Проанализированная пара глав (181, 183 – между ними помещена глава о Керенском, уверяющем, что «осенью мы соберём обильную жатву») отражает другую пару, появляющуюся в тексте раньше, посвященную лидерам двух «буржуазных» партий, которые на заседаниях Временного правительства с глубокой тоской друг на друга смотрят. И разделяет те две главы («гучковскую» и «милюковскую») тоже одна – обзорная, о народоправстве на железных дорогах, близящемся транспортном параличе, одной из самых больших и зримых бед весны 1917 года (35).
«Щурился Гучков на Милюкова и думал: чужая каменная душа. Ведь вот – понимает же он государственные интересы России, но с какой-то внешней позиции. И ничего не хочется делать с ним заодно, хотя обстоятельства так и загоняют их в содружество: вместе их поносит Совет, общие у них враги и вне и внутри правительства, – а союза между ними, и даже простой откровенности, никак не возникает. Непереходимая издавняя чужесть. Западный профессор. Даже водки с ним выпить не хочется» (34).

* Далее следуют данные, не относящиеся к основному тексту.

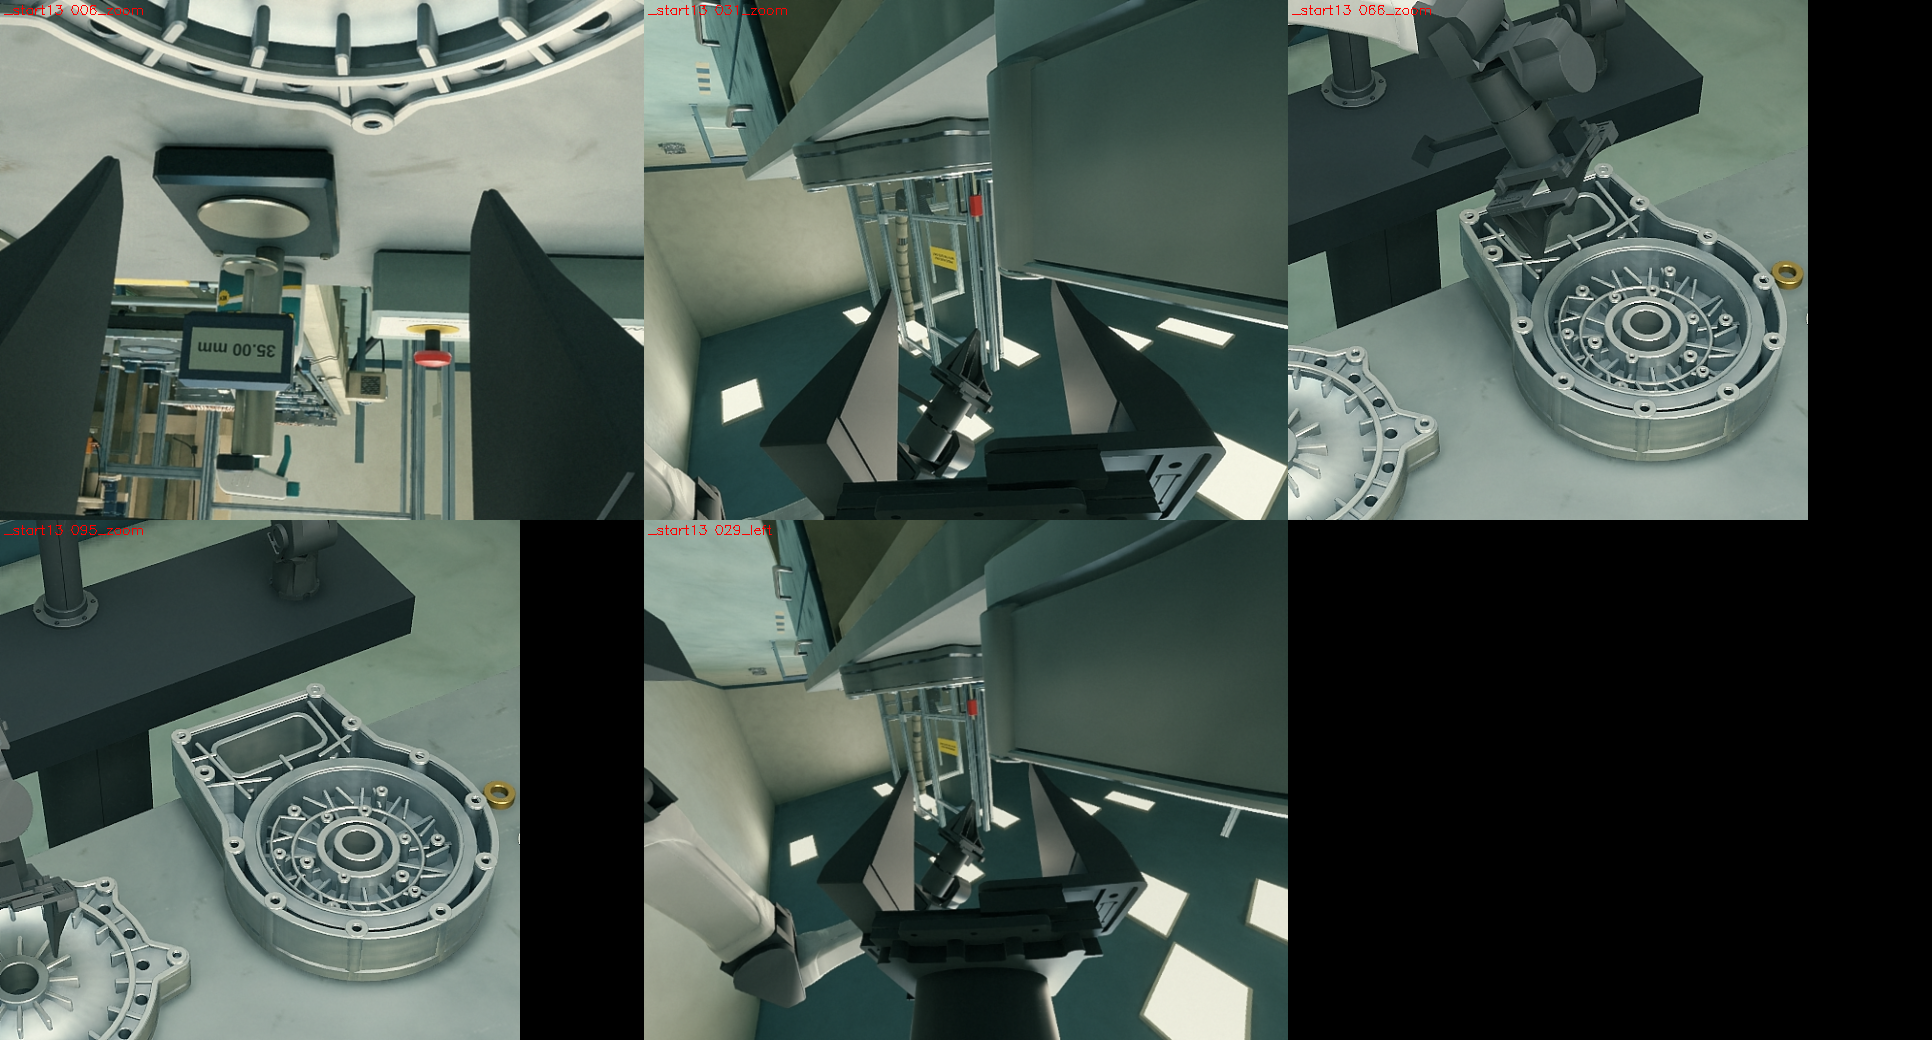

«Смотрел Павел Николаевич на его тяжёлое хмурое лицо с сожалением и глубоким неодобрением. Никогда Гучков не был друг, никогда союзник <…> Но в такие-то недели, на таких-то вершинах – могли бы объединиться. Только Гучков тут ещё и понимал как следует, что такое проливы. Как бы они выстояли вдвоём! – совсем иначе направили бы правительство. Да не только не поддержал Гучков союза – он и своего-то места не удерживал» (36).
Напомнив двоицей взаимоориентированных глав (Ленин и Троцкий) о другой (Гучков и Милюков), резко обозначив контраст (внутренние монологи разрушителей взрывчаты, напряжены в поиске, «разворотливы» – размышления министров пропитаны усталостью, сползающей к безнадежности, Милюков лишь до поры «устойчивее» Гучкова), обрамив этой системой зеркал Четвёртый Узел, Солженицын даёт нам ощутить то, что будет категорически проговорено во вступлении к «На обрыве повествования»: «Уже и “Апрель Семнадцатого” выявляет вполне ясную картину обречённости февральского режима – и нет другой решительной собранной динамичной силы в России, как только большевики…» Вялость двух прежде столь энергичных министров, их взаимное недоверие и отсутствие общего языка, невозможность их действенного союза отражает общий упадок воли и конструктивной мысли, в большей или меньшей мере присущий всем всерьёз озабоченным положением дел (зрячим и прозревающим) историческим персонажам – Алексееву, Гурко, Корнилову, Колчаку. Что, наряду с уже отмечавшейся выше слепотой в главном – вопросе о мире, обусловливает их апрельские отступления (зачем Колчак приезжал в Петроград? почему растерян решительный Гурко? чего добился своей отставкой Корнилов?) и будущие (в 1917 году и позднее) поражения. Растерянность овладевает большинством персонажей обычных, тех, кто мог бы действовать, но ждёт команды (отсюда тоска Воротынцева о вожде, отражающая сходные чаяния облеченного куда большей властью Колчака: «”Нужна диктатура. / Всероссийская. / Да откуда её теперь взять? – 77; косая черта здесь передает солженицынскую разбивку внутреннего монолога на сжатые абзацы), тех, кто, подобно Ярику Харитонову в разложившемся полку, задаётся вопросом с убийственным ответом: «Куда идти?.. Разве, в одиночку, – на немецкую проволоку?» (104).